I was reading about the Weierstrass transform $(W[\cdot])$, and how it's related to the difussion equation in one dimension. It's relation is given by that $W[f]$ is the convolution with the Heat kernel at $t=1$, and the general solution is given by the generalized Weierstrass transform $W_t[\cdot]$ as the exponential of $t\partial^2_x$. If someone applied $W_t[]$, it should satisfy the difussion equation according to the first source:
$$W_t[f](x)=\exp\left(t{\partial^2\over\partial x^2}\right)[f]$$
$$\Rightarrow {\partial\over\partial t}f= {\partial^2\over\partial x^2}f$$
$$\Rightarrow {\partial\over\partial t}W_t[f](x)= {\partial^2\over\partial x^2}W_t[f](x)$$
Given that $W_t[\cdot]$ evolve the initial function $f_0(x)=f(x,t)$ in time, and because of its exponential form, it seems to me that is just the Lagrange Shift operator acting in the time domain. My way of justify the property of $W_t[\cdot]$ as a time evolution operator would be the following.
- Write the shift operator acting on time by a displacement $\tau$, in exponential form.
- Replace $\partial_t$ by the relation given in the difussion equation, meaning $\partial_t=\partial^2_x$.
- Check if it commutes with every operator in the equation.

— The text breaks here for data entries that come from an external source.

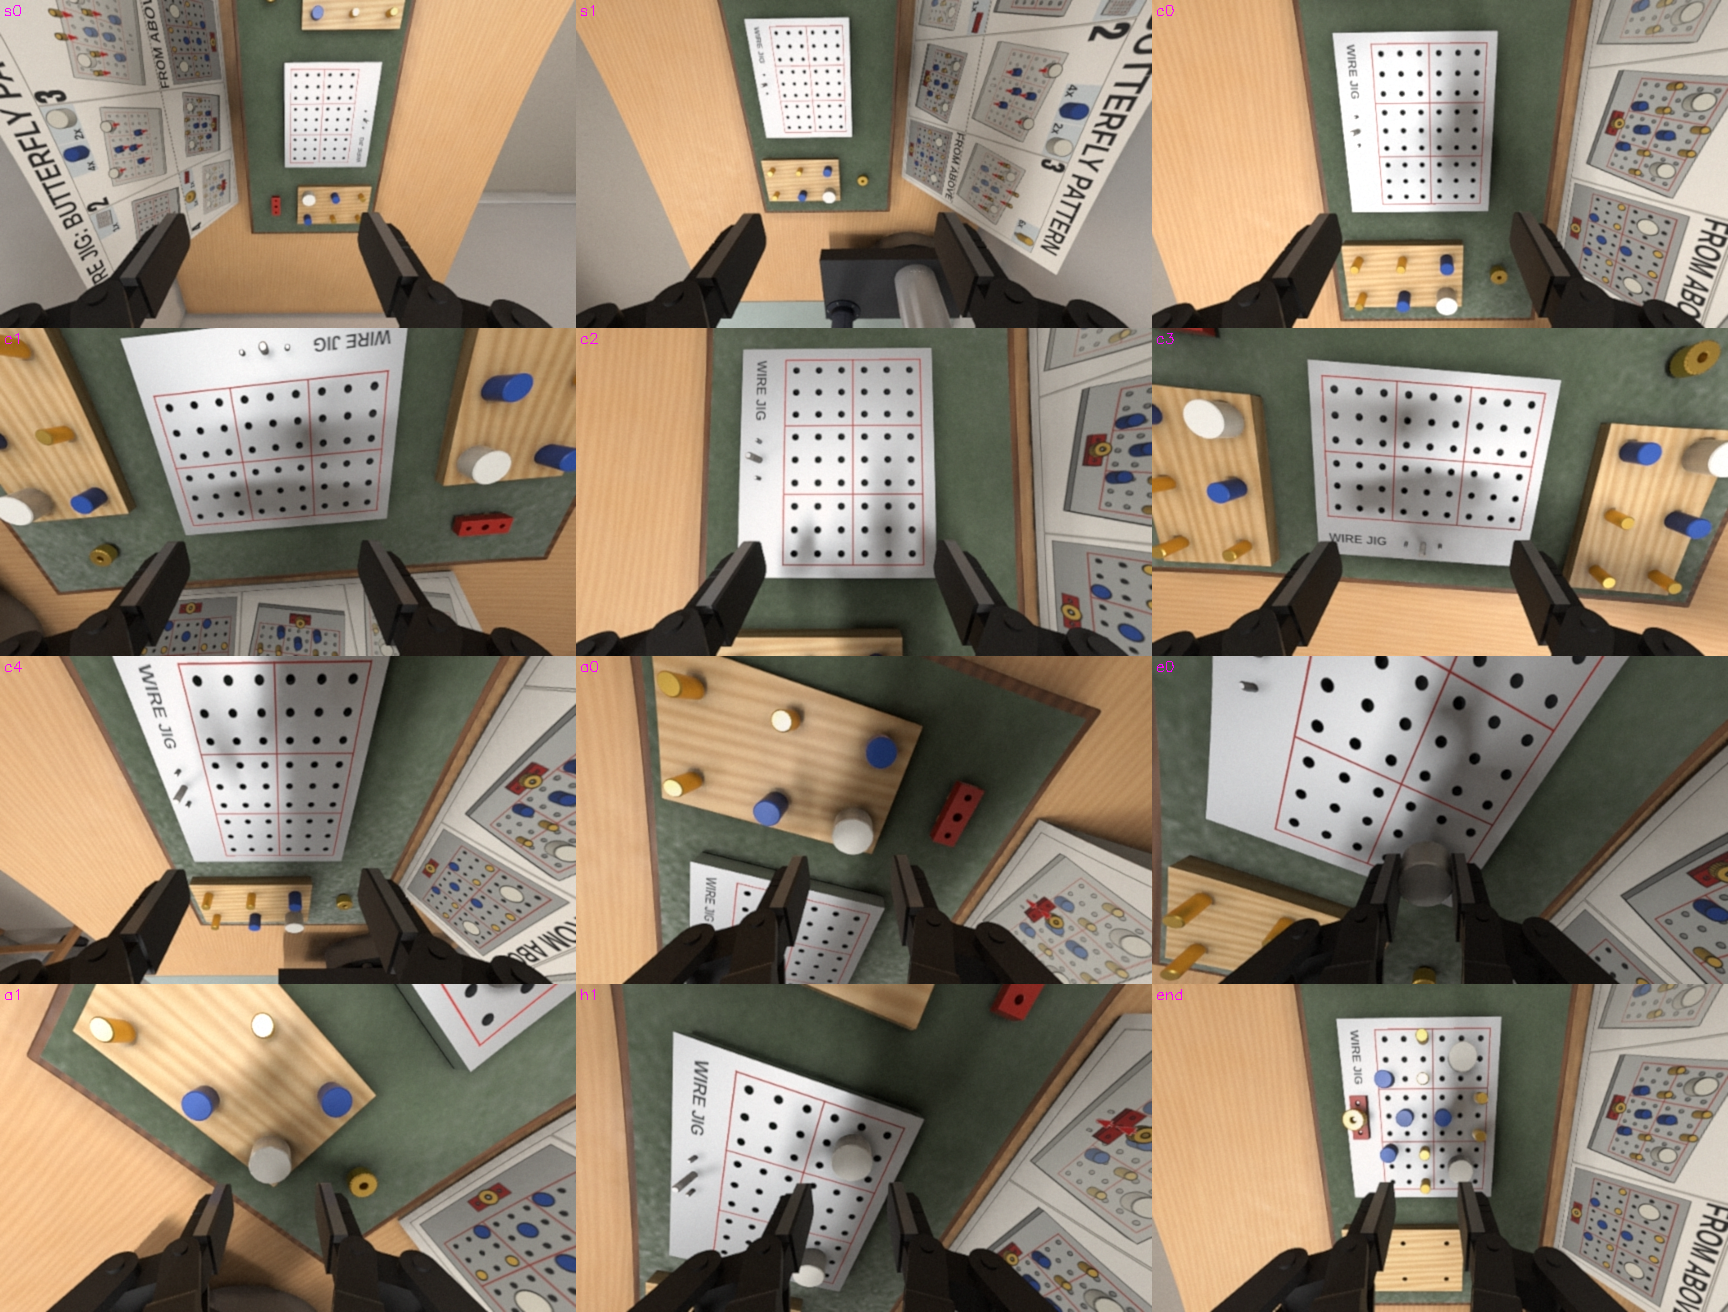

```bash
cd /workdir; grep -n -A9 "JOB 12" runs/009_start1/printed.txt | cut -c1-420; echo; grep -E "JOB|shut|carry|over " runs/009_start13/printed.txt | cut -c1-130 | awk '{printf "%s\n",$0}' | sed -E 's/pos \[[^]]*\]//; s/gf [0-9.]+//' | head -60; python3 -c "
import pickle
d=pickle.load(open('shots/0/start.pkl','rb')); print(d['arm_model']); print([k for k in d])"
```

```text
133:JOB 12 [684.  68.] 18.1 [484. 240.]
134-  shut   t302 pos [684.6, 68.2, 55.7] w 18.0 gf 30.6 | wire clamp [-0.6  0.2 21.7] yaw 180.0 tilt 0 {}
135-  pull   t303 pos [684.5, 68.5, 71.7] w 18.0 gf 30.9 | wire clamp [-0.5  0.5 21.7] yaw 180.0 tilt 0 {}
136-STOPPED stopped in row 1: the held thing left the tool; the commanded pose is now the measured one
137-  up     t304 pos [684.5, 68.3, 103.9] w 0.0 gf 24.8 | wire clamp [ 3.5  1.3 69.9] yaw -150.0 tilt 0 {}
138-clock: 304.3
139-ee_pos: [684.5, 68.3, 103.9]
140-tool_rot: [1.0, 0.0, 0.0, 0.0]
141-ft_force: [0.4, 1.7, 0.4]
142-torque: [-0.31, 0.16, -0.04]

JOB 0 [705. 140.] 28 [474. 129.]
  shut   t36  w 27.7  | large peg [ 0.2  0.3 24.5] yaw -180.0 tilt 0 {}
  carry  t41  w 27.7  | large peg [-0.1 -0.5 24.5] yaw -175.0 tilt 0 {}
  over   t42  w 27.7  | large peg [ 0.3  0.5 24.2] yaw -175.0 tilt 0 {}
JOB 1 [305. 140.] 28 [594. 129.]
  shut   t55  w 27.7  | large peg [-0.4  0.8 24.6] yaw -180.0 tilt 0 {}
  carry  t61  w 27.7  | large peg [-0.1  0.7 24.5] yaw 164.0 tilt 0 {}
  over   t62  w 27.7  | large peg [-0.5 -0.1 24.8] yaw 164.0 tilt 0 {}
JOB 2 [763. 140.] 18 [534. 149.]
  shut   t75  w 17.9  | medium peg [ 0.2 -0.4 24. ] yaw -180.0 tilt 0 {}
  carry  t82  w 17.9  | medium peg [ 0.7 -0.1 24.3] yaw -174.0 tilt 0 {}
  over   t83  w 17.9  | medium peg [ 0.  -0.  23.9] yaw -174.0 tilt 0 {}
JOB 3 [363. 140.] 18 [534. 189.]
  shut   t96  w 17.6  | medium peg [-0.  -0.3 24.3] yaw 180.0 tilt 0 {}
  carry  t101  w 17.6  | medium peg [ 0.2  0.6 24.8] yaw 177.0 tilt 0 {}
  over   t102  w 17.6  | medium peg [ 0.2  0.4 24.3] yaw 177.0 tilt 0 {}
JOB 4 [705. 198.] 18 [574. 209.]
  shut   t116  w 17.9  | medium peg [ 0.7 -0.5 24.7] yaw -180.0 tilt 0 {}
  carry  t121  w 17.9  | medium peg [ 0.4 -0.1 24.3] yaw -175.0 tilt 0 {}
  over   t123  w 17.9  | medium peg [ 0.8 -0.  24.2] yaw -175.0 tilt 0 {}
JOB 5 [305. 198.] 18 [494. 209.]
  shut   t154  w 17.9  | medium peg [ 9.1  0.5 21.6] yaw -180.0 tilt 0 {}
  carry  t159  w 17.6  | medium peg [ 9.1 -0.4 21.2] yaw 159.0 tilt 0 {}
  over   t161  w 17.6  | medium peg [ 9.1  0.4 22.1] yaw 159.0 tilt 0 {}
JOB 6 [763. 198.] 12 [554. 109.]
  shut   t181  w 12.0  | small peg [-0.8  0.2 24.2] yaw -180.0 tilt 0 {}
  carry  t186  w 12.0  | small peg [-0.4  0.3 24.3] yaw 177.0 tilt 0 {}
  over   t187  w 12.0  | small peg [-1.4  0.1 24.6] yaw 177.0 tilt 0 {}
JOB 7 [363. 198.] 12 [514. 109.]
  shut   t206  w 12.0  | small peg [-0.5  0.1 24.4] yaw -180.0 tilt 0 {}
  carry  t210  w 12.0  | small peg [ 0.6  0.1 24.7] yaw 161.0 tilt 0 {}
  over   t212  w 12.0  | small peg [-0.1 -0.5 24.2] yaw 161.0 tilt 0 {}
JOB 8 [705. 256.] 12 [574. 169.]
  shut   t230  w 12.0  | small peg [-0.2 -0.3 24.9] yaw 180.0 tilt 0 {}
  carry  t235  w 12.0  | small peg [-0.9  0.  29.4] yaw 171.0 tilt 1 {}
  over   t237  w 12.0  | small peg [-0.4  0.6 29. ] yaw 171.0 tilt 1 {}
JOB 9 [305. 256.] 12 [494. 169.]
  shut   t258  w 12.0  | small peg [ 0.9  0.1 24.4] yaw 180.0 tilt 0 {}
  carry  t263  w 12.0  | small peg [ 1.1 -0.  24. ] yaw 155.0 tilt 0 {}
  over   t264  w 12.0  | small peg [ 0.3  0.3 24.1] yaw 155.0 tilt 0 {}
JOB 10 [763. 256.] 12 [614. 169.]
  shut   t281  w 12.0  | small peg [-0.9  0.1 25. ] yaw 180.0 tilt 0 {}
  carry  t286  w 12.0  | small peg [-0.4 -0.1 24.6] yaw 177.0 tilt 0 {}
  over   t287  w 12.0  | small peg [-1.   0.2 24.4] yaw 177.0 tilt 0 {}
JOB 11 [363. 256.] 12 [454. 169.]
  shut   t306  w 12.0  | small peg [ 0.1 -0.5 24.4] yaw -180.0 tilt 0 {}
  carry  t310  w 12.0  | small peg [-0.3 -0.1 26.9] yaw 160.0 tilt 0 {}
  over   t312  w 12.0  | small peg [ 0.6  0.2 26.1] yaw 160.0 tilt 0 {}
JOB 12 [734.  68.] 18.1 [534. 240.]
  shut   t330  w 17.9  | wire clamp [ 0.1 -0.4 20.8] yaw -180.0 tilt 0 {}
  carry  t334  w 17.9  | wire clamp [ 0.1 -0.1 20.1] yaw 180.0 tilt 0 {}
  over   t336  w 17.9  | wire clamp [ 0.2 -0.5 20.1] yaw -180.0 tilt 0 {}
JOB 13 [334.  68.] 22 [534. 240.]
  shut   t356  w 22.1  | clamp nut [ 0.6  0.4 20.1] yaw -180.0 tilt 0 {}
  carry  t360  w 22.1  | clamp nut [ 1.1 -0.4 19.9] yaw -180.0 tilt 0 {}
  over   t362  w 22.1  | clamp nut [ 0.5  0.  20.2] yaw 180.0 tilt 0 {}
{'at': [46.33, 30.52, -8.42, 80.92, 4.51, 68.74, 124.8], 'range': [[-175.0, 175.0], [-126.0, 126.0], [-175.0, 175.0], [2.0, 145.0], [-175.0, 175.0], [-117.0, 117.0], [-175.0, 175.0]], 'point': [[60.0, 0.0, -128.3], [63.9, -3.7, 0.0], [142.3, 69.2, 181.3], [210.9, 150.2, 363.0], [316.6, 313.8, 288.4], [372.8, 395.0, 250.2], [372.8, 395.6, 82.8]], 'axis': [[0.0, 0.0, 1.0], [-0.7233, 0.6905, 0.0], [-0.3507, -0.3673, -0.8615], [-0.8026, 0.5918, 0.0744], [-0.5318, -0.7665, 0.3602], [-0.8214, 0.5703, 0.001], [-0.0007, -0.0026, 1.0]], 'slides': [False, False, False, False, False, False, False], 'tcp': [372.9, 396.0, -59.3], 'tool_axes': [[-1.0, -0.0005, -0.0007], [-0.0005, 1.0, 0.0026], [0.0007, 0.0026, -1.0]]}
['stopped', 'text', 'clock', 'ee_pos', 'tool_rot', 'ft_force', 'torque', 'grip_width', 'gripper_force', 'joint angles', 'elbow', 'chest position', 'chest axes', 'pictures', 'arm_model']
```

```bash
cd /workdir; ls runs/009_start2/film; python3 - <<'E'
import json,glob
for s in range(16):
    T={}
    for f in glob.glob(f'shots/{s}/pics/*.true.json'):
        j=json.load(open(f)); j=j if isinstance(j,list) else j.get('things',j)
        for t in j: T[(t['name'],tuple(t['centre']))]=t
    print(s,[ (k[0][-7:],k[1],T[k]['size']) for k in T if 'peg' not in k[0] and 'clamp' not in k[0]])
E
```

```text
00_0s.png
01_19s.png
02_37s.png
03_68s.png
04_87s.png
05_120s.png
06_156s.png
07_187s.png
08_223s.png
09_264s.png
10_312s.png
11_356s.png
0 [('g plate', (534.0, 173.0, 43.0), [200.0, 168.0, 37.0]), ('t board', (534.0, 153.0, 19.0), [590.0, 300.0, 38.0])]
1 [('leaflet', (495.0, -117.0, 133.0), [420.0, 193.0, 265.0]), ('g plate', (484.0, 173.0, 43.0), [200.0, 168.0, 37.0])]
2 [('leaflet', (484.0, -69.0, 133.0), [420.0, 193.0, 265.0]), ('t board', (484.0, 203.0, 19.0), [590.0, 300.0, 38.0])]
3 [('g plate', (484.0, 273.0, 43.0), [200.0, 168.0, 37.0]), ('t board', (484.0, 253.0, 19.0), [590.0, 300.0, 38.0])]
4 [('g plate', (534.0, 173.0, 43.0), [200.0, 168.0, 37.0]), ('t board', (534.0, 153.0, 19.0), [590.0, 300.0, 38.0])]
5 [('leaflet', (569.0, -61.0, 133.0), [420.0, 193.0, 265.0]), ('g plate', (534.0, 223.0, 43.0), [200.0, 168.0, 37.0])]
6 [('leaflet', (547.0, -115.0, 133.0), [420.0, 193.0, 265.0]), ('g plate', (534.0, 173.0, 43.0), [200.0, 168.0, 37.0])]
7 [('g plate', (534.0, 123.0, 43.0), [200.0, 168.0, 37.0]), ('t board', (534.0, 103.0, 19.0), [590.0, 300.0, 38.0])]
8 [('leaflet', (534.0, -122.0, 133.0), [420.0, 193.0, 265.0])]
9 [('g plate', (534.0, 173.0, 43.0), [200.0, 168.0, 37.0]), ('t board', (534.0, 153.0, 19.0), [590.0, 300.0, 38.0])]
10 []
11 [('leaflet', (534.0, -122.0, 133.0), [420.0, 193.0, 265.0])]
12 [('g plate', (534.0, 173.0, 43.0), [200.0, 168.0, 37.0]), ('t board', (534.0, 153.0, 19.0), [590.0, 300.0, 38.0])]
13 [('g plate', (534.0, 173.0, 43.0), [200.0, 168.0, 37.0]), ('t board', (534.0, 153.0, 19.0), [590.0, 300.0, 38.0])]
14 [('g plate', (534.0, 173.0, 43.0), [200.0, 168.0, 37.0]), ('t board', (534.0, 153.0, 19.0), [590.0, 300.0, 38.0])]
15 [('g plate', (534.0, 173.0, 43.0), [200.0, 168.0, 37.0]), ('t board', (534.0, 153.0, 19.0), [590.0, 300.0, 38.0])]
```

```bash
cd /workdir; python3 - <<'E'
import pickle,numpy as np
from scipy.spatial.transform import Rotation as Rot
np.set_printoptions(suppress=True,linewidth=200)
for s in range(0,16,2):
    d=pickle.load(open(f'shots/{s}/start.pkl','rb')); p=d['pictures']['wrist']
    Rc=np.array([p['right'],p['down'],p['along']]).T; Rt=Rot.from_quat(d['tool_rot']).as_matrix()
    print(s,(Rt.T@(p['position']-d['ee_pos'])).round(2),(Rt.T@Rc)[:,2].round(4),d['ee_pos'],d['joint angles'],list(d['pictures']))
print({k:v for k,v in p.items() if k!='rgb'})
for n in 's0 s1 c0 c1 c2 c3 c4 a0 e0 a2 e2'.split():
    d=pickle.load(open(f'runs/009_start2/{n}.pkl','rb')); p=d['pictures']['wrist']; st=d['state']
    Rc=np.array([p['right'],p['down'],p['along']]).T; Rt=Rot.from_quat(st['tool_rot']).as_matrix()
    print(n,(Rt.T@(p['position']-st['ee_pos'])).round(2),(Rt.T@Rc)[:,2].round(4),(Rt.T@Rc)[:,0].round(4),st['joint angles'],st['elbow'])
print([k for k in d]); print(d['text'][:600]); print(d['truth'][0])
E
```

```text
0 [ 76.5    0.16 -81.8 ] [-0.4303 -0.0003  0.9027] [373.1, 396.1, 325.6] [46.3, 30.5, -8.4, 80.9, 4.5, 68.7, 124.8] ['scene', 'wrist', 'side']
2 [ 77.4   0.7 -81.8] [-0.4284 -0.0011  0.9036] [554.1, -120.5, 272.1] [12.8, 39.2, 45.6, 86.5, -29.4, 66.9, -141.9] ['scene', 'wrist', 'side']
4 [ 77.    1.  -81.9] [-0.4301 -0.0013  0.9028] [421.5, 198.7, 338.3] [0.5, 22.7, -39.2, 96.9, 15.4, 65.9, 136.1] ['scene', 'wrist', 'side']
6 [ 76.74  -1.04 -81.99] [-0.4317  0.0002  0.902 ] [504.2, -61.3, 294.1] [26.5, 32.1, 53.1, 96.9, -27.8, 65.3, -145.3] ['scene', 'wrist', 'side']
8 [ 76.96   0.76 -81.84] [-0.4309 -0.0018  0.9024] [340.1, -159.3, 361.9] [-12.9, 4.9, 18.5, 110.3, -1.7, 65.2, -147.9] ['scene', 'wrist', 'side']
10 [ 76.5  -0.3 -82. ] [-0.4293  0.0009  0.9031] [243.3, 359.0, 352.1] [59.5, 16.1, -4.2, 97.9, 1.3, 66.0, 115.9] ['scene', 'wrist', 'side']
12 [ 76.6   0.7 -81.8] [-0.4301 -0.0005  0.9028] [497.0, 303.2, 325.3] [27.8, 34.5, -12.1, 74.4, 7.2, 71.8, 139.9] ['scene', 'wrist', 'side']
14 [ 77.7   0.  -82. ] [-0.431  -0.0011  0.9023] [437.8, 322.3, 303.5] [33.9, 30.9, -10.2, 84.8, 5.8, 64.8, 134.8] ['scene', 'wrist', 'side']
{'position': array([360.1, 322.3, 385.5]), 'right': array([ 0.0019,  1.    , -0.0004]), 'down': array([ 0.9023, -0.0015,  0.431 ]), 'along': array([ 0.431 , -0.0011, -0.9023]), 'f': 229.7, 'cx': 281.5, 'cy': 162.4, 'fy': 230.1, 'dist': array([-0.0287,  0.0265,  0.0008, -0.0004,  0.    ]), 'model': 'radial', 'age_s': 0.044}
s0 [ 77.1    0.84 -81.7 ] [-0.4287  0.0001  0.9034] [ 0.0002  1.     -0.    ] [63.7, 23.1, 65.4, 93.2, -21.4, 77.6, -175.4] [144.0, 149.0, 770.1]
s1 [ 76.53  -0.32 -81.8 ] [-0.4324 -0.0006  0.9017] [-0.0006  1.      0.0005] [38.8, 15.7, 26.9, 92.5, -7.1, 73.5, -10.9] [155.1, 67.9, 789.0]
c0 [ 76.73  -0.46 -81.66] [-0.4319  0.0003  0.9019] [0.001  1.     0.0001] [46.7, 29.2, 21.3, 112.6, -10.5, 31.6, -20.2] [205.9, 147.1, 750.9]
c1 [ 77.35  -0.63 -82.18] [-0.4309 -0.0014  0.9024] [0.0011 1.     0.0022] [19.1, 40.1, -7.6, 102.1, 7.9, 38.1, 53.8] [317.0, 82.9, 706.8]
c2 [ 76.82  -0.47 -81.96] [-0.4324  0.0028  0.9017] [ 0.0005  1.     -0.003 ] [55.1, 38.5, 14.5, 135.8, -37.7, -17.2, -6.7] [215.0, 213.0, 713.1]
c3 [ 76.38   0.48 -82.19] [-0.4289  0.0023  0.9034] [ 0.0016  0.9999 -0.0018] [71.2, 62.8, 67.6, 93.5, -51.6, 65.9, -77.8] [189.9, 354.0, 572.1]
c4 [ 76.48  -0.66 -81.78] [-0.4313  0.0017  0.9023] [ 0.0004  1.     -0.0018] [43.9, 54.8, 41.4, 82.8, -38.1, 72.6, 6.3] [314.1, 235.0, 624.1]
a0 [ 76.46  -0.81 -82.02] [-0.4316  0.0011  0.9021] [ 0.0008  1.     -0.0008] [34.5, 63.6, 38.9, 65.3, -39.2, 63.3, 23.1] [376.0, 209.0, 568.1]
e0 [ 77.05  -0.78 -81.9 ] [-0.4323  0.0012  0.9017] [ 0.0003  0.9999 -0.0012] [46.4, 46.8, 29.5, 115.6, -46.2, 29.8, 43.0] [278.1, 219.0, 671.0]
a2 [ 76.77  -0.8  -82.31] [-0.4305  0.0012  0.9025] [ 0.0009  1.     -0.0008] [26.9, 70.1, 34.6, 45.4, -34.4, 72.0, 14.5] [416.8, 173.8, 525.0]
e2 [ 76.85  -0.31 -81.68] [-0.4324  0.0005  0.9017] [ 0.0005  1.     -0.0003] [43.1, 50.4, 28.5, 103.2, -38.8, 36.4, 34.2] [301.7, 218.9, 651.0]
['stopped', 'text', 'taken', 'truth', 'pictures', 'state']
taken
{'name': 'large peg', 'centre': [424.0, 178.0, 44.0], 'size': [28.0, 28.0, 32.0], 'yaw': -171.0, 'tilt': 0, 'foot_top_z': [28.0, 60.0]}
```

If we write the shift operator $T_\tau[\cdot]$:
$$T_\tau[f]=\exp\left(\tau{\partial\over\partial t}\right)=\exp\left(\tau{\partial^2\over\partial x^2}\right)$$
Then if $[\cdot,\cdot]$ its the commutator bracket, then $[T_\tau,\partial_t]=[T_\tau,\partial_x]=0$, because of symmetry of second deerivatives, and because polynomial of the same operator commute with each other. So its clear that $T_\tau$ satisfy the diffusion eq.
Now, I have to questions with this. The first is, given that $\tau$ is dummy variable and $t$ is a real variable of the problem, Is it my approach correct?
Second, Can we construct a solutions of any PDE of the form $\partial_t f=L[f]$, where $L$ is a linear operator only dependent of $x$, by applying $T_\tau[\cdot]$ to $f$, and setting $t=0$ to do a functional equation?
To give an example of how to solve this way, I'd solve the one-way wave equation:
$${\partial\over\partial t}f = \pm {\partial\over\partial x}f$$
Writing the time shift $T_\tau$:
$$T_\tau[f]=\exp\left(\tau{\partial\over\partial t}\right)=\exp\left(\pm\tau{\partial\over\partial x}\right)$$
Then applying to the equation:
$${\partial\over\partial t}\exp\left(\tau{\partial\over\partial t}\right)[f] = \pm {\partial\over\partial x}\exp\left(\pm\tau{\partial\over\partial x}\right)[f]$$
$${\partial\over\partial t}f(x,t+\tau)=\pm{\partial\over\partial x}f(x\pm\tau,t) $$
Setting $t=0$, then we have:
$$f(x,\tau)=f(x\pm\tau,0)=f_0(x\pm\tau) $$
Then replacing $\tau$ for $t$ gives the correct solution. This also works for $\partial_t f=x\partial_x f$, to give anothe example.